Çocukluk çağında da erişkinlikte de kabus bozukluğu kişinin uykusunu bozarak ertesi günkü mental ve fiziksel performansını ciddi biçimde düşürüyor. Bu kişinin hayatını olumsuz etkiliyor. Dolayısıyla kabus bozukluğunun tedavi edilmesi gerekiyor.
“Sebebi anksiyete, depresyon olabilir”
Tedavide öncelikle kabusu tetikleyen uyku apne sendromu, depresyon, anksiyete gibi altta yatan başka bir sorun olup olmadığı araştırılır. Varsa öncelikle bunlar tedavi edilir. Böyle bir sorun yoksa kişiyi 6-8 aylık bir ilaç tedavisine alırız. İlacı bıraktıktan sonra tekrar edip etmediğine bakarız.
Çocuğunda kabus bozukluğu olan aileler çocuklarının kaygı, sıkıntı, gerginlik ve stresini azaltmalı; onun özgüvenini yükseltmeli; uyku düzenini mutlaka kontrol etmeli. Çocuklarda yaşın büyümesiyle birlikte hastalık da genellikle ortadan kalkar.

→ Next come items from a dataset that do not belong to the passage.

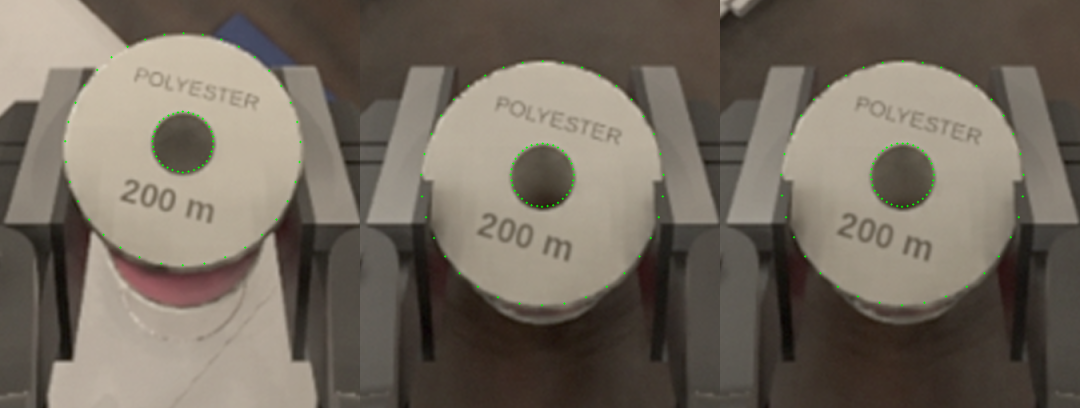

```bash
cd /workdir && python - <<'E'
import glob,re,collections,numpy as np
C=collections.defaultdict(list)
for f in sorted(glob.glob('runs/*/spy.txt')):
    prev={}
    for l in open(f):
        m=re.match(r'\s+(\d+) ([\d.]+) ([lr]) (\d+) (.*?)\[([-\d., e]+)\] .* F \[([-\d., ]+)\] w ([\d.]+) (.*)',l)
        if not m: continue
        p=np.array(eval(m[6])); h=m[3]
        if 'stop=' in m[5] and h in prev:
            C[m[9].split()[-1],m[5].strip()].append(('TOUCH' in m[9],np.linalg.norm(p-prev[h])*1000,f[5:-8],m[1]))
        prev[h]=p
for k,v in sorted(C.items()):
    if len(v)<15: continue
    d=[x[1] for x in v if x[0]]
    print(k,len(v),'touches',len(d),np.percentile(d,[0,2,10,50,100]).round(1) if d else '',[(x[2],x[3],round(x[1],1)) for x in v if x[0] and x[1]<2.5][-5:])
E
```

“Kabus bozukluğu gece terörü ile karıştırılabiliyor”
REM uykusu davranış bozukluğu ve gece terörü gibi hastalıklar kabus bozukluğuyla karıştırılabiliyor. REM uykusu davranış bozukluğu kabusun harekete dökülmüş halidir. Kişi rüyasında bağırarak tekme attığını görüyorsa gerçekten bağırmaya ve tekme atmaya başlar. Kabusta ise eyleme dökmek yoktur.
REM uykusu davranış bozukluğu, kabus bozukluğunun aksine genellikle ileri yaşlarda ortaya çıkar. Erkeklerde daha sık görülür. Kabus bozukluğu psikiyatrik hastalıkların habercisi olabilirken bu, alzheimer, parkinson gibi nörolojik hastalıkların ilk belirtisi olabilir.
Gece terörü genellikle çocuklarda görülür. Çocuk çığlık çığlığa yataktan fırlar ve harekete geçer. O sırada yüzünde telaş
ve korku ifadesi vardır. Gece teröründe çocuğu uyandırmaya çalışmak yanlıştır. Sakinleştirip yatağa yönlendirmek en doğru harekettir.